Можно было счесть это дерзостью. Ничего не стоило приказать арестовать, связать этого человека, заставить его, припугнуть, да мало ли средств еще оставалось у низложенного императора! Отныне Наполеон был свободен от всяких обязательств. Но он был уверен, что Араго поймет, преисполнится. Ему давали славу — неслыханную славу помощника Наполеона, деньги, каких не имел ни один ученый, новую жизнь, полную приключений, открытий, власти — да, да, полнота научной власти над экспедициями, лабораториями…
— Ах, ваше величество, если б я не был занят! Видите ли, я сейчас выясняю, какой поляризованный свет способен…
На какой-то миг перед Наполеоном словно приоткрылись пространства Вселенной, внутренняя сущность вещей, где колебались, расходились волны света, бесшумно мчались планеты, возникали заряды, поля; мир, который не подчинялся никаким императорам, который был неподвластен политике, силе, войнам, где царили иные, вечные, нестареющие законы.
— …Иногда я удивляюсь, ваше величество, чем заняты все остальные люди, если только они не изготавливают мне приборы и линзы. — Араго улыбнулся над собственным простодушием. Он хитрил, но он и не хитрил. — Почему вы не можете уехать сами, ваше величество?
Уехать самому? Но что такое он сам, не император, не полководец, просто господин Бонапарт, мистер Бонапарт, частное лицо… Вдруг предстать перед всеми обыкновенным человеком — толстенький, маленький, плохо воспитанный корсиканец. Лишенный министров, полиции, солдат — что же останется? Заурядная личность?

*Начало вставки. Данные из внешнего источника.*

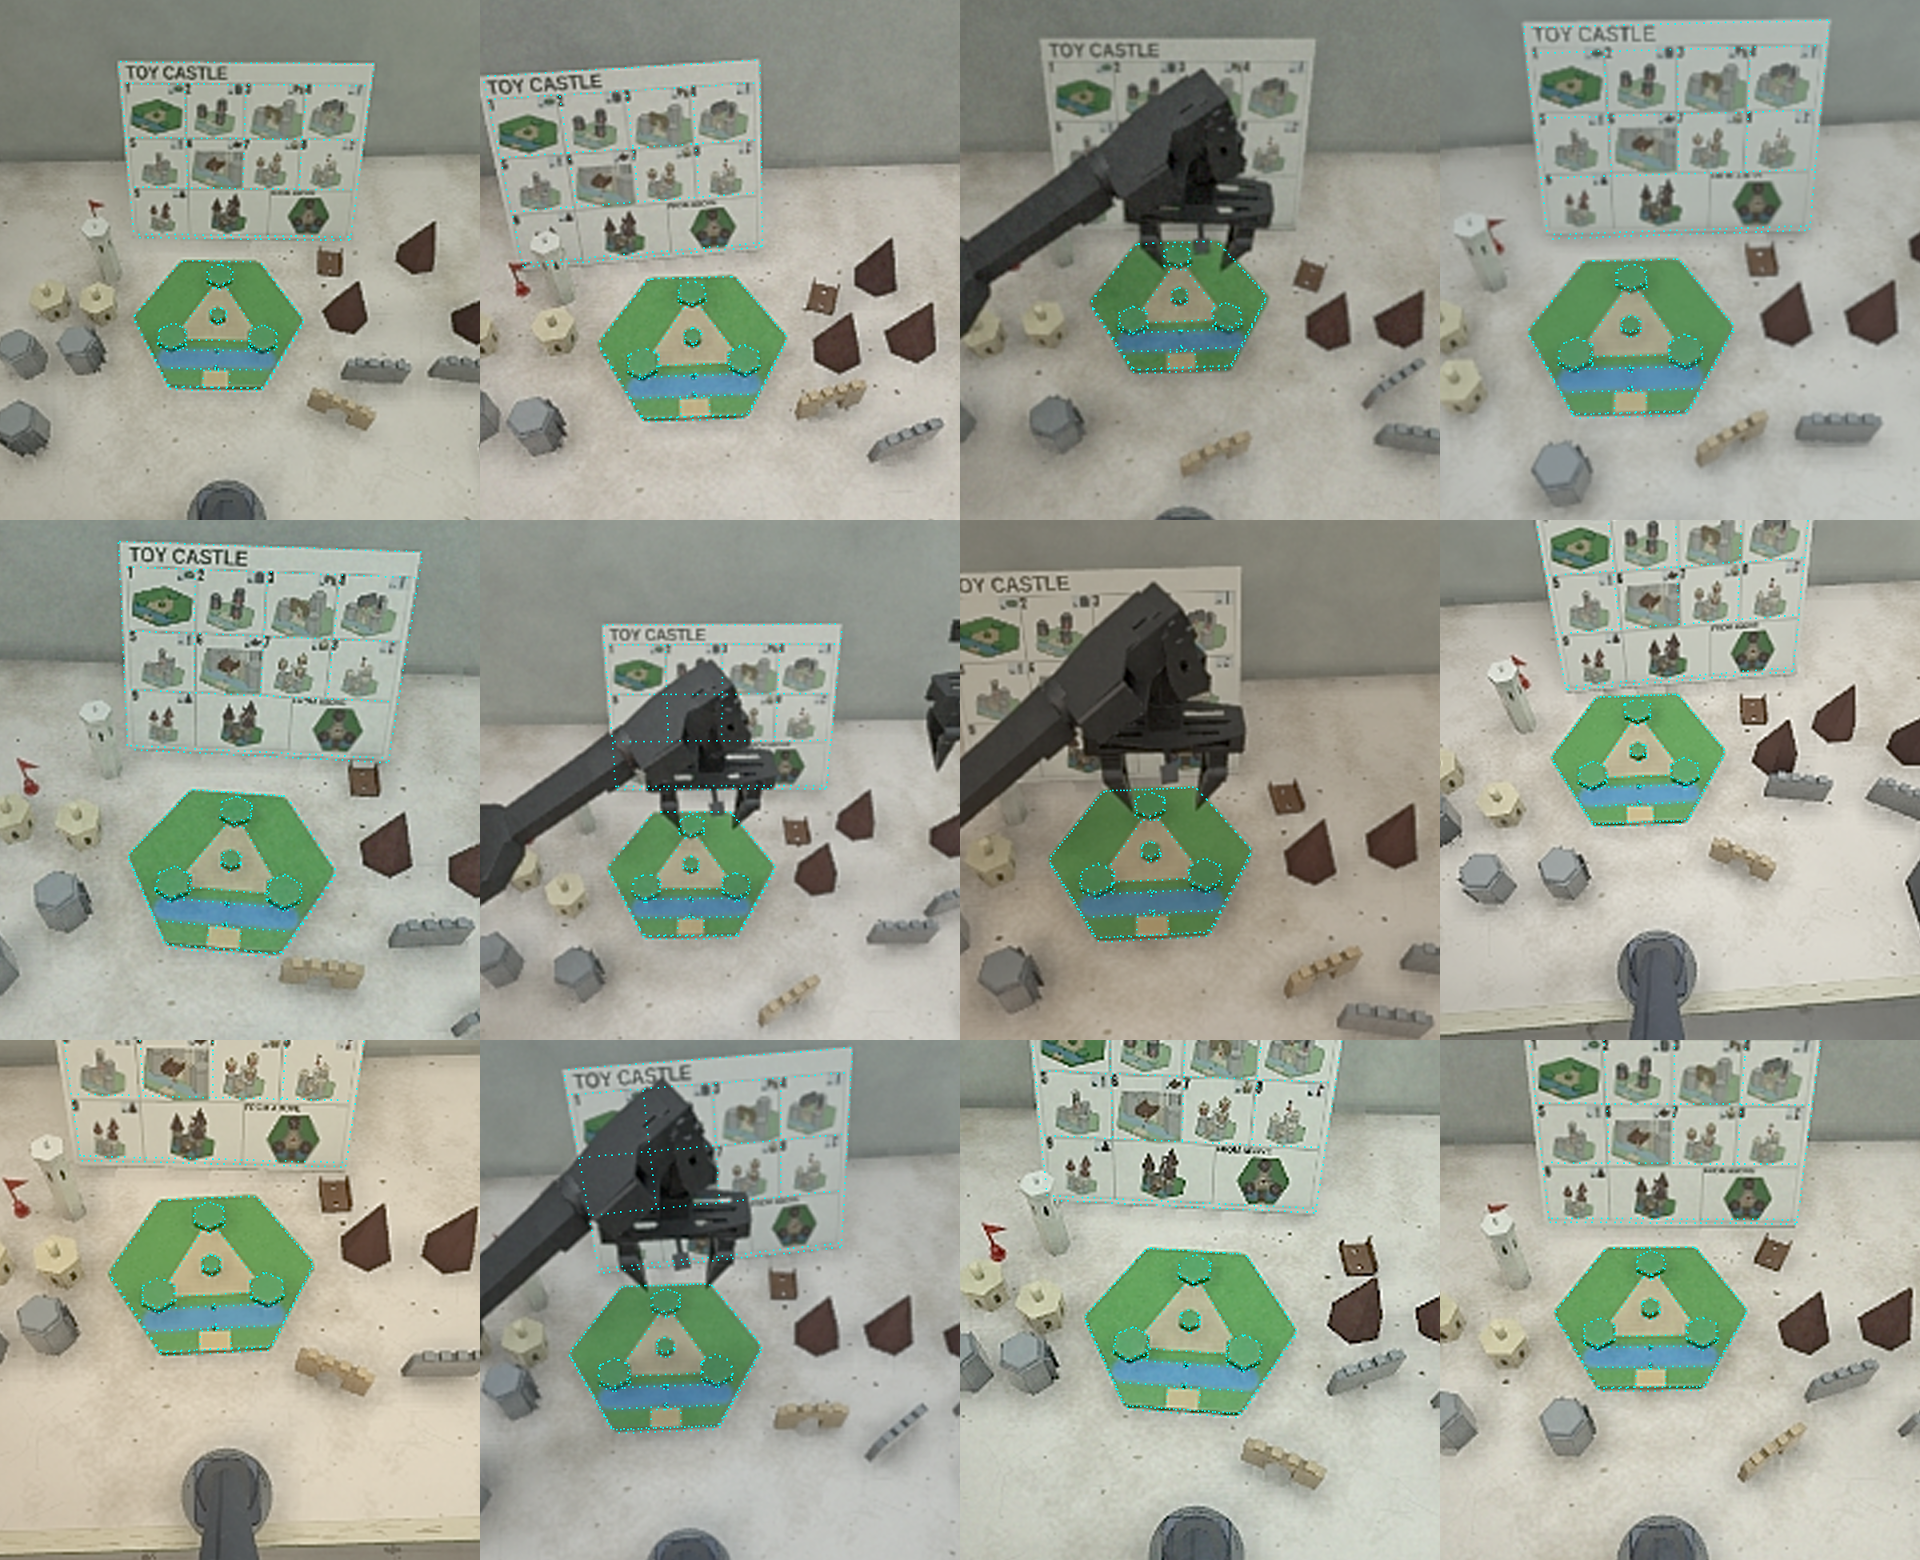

На него показывают пальцами, удивляются, разочарованно переглядываются. Его высказывания любой сможет счесть банальностью, над вкусом его можно будет безнаказанно смеяться. На Эльбе его защищал ореол узника, опасного пленника, его боялись, его сторожили. В Америке он будет никем, просто беглец.
Без миссии поездка в Америку становилась бегством. Бесславный побег ради спасения жизни. Нет, это не для Наполеона. Он хотел оставаться Наполеоном, любой ценой, но Наполеоном.
Смешно, что судьба Наполеона ныне зависела от какого-то Араго, вернее, от увлечений этого Араго, от какой-то поляризации, линз…
Наполеон, привыкший повелевать народами, государствами, королями, должен был упрашивать, уговаривать этого человека, не имеющего ни власти, ни денег, ничего…
…Это я заставил Араго догнать Наполеона. Меня мучило отчаянье Монжа, холодная, черствая неуступчивость Араго и даже уязвленное самолюбие Наполеона.
Я видел, что отказ Араго нанес последнюю рану, сквозь которую выходили энергия, предприимчивость…
На самом деле этой встречи не было, и разговора этого не было. Но мне хотелось, чтобы Араго согласился. Все-таки это был Наполеон. Рушилась грандиозная эпоха, и, кажется, если бы Араго решился, примчался в последнюю минуту в Рошфор, Наполеон воспрянул бы и не было бы острова Святой Елены и тихого, бесплодного угасания этого могучего духа.
Монж делал все, что мог. «Никогда любовь Монжа к Наполеону, — пишет Араго, — не обнаруживалась с такой силой, как в продолжении этих переговоров.»
Араго не осуждал Монжа, противиться очарованию Наполеона умели немногие. (До конца своих дней Монж сохранял верность опальному другу. За это его исключили из Академии. Травить бонапартистов было выгодно и безопасно. Власти запретили участвовать в его похоронах. Араго выступал в защиту памяти Монжа. Он требовал уважения к Монжу за его верность. Араго не допускал мысли, что большой ученый может быть безнравственным человеком. Для него нет сомнений, что и Лавуазье казнен несправедливо — «он благороднейший гражданин и великий химик». Он обличает тех, кто казнил астронома Бальи. Они невиновны, жертвы тех кровавых лет, — и Ларошфуко, и Кондорсье, и Мольбер.)